他走过去,拉开副驾驶的门,靠在车门上,看着她走过来。
沈知意看了他一眼,没说什么,坐进去了。他关上门,绕到另一边上车,发动引擎。
车子刚驶出车位,他的手机响了。
蓝牙连着车载,屏幕上跳出一个名字――叶敬安。顾承屿按了接听。
“屿哥,你人呢?”叶敬安的声音从音响里传出来,背景里有马嘶声和几个人说话的杂音,“敲半天门没人应,他们都到了,就等你了。”

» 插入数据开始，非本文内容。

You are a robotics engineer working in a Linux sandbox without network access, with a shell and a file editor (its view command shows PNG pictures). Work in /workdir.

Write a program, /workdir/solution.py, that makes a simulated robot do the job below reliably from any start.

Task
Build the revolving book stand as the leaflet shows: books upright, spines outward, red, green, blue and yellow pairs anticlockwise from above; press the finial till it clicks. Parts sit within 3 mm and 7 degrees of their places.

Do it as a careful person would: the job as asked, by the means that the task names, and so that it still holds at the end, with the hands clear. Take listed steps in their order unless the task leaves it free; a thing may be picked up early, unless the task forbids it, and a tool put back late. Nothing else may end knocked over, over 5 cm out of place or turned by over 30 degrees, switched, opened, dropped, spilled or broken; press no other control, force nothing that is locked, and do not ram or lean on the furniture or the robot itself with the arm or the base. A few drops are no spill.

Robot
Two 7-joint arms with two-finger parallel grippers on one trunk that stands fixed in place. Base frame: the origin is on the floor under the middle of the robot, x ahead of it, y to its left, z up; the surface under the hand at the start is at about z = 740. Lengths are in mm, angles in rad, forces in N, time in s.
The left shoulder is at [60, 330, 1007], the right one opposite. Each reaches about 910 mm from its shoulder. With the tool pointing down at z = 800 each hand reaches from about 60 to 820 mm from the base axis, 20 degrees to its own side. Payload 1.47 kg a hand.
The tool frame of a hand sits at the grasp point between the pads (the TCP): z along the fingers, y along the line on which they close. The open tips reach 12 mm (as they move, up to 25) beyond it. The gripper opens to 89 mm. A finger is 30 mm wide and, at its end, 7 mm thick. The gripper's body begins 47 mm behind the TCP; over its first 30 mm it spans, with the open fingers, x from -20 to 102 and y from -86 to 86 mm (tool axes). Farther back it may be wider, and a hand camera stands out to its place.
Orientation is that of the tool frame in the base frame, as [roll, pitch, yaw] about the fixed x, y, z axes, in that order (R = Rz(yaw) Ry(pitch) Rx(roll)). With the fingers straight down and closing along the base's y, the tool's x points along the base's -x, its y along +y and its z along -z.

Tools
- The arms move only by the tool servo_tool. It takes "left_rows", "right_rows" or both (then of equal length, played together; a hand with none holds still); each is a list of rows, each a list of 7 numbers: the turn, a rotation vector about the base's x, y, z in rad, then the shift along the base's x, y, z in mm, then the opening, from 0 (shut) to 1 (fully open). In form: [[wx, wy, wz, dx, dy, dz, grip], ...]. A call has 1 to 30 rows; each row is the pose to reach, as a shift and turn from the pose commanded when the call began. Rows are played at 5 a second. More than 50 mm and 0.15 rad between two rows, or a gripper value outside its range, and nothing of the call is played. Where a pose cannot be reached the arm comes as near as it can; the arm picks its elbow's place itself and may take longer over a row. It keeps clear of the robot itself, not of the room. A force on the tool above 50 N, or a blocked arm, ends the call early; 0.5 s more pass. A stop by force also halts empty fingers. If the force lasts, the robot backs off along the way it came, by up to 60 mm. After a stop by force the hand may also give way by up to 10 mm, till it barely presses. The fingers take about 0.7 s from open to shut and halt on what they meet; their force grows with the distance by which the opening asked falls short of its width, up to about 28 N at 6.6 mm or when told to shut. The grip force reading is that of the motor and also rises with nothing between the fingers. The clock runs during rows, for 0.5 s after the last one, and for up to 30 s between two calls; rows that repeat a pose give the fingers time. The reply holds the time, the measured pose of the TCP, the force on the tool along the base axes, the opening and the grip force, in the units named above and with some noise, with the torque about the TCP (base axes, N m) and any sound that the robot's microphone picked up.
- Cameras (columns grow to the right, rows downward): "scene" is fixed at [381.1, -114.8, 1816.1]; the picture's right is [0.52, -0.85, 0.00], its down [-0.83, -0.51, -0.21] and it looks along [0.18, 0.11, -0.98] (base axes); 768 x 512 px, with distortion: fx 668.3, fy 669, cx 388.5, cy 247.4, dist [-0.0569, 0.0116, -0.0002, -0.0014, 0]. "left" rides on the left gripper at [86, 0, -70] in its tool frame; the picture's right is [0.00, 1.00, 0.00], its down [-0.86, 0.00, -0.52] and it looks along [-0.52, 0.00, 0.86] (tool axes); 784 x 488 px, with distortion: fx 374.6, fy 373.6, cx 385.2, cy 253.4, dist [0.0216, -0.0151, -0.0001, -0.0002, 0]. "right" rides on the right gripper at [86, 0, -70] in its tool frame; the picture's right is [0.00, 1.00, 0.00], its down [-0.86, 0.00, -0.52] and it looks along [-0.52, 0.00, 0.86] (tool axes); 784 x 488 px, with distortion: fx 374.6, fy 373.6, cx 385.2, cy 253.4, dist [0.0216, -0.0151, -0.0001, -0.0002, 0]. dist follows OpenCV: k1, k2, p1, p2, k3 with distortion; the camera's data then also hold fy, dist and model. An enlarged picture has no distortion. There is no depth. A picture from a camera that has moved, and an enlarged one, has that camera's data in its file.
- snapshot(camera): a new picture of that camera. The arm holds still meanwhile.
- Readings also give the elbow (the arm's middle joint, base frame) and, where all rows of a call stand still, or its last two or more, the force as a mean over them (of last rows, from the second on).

“先送她回去。”顾承屿看了一眼后视镜,驶出地库,阳光一下子涌进来,“等下再过来。你们先去马场。”
电话那头安静了一秒。
然后叶敬安的声音又响起来,带着一点意味深长的笑意。
“行。那你慢慢送,不急。”
挂了电话。车里安静下来。
沈知意看着窗外,车子驶出庄园大门,上了公路。
京市的早晨车不多,路两边是成排的梧桐树,阳光透过树叶洒下来,在挡风玻璃上投下斑驳的光影。
八点整,车子停在酒店门口。
沈知意解开安全带,推开车门。
“沈知意。”
她回过头。
顾承屿坐在驾驶座上,一只手搭在方向盘上,看着她。
阳光从侧面照进来,把他半张脸照得发亮,另一半隐在阴影里。
他的表情看不太清,但声音很清楚。
“希望你说到做到。”
沈知意愣了一下。
说到做到?她说什么了?
她想问,但他已经转回头,挂挡,准备走了。
她只好关上车门。
车子驶出酒店大门,汇入车流,很快消失在街道尽头。
沈知意站在原地,看着那辆车消失的方向,想了想,没想明白。
他说的是什么?她昨晚说了很多话――不想谈恋爱,只想工作赚钱,不要打扰她。是哪一个?
算了。她摇摇头,转身走进酒店。
反正不管是什么,她都不打算放在心上。
她不知道的是,这句话她没弄懂,后来惹了很大的麻烦。
后来的某一天,当顾承屿把一份文件摔在她桌上,声音冷得像冰碴子一样问她“你答应过我的事呢”的时候,她才想起来这句话。
那是后话了。
顾承屿这个人,说出来的话,十句有十句都是当真的。
酒店大堂里,周棉和赵希音已经等着了。看见她进来,周棉冲过来,一把抓住她的胳膊,上下打量了好几遍。
“你没事吧?那个姓顾的没把你怎么样吧?”
沈知意摇摇头。“没事。就是吃了个饭,睡了一觉。”
周棉瞪大了眼睛。“睡了一觉?!”
“睡沙发。”沈知意补充。
周棉松了口气。“吓死我了。你昨晚说在庄园里,我还以为……”
“以为什么?”
“没什么。”周棉嘿嘿笑了两声,拉着她往电梯走,“走,上去说。傅景行他们也在,周越然说中午一起吃顿饭。”
沈知意脚步顿了一下。“傅景行也在?”
“在。昨晚一直在酒店等消息,周越然劝了好久才去睡。”
周棉看了她一眼,“你要是不想见,咱们就不见。”
沈知意沉默了两秒,走进电梯。“见吧。总得说清楚。”
电梯门关上,数字往上跳。
沈知意看着镜子里的自己――浅蓝色衬衫,米色阔腿裤,头发扎得整整齐齐。
昨晚那条皱巴巴的白裙子已经换掉了,但脖子上还有一道浅浅的红印,是那条飘带勒的。
她用手遮了一下。
电梯到了。门开了。
走廊尽头,一间房门开着。里面传来周越然说话的声音,还有季时序的笑声。
傅景行的声音没听见,但沈知意知道他在。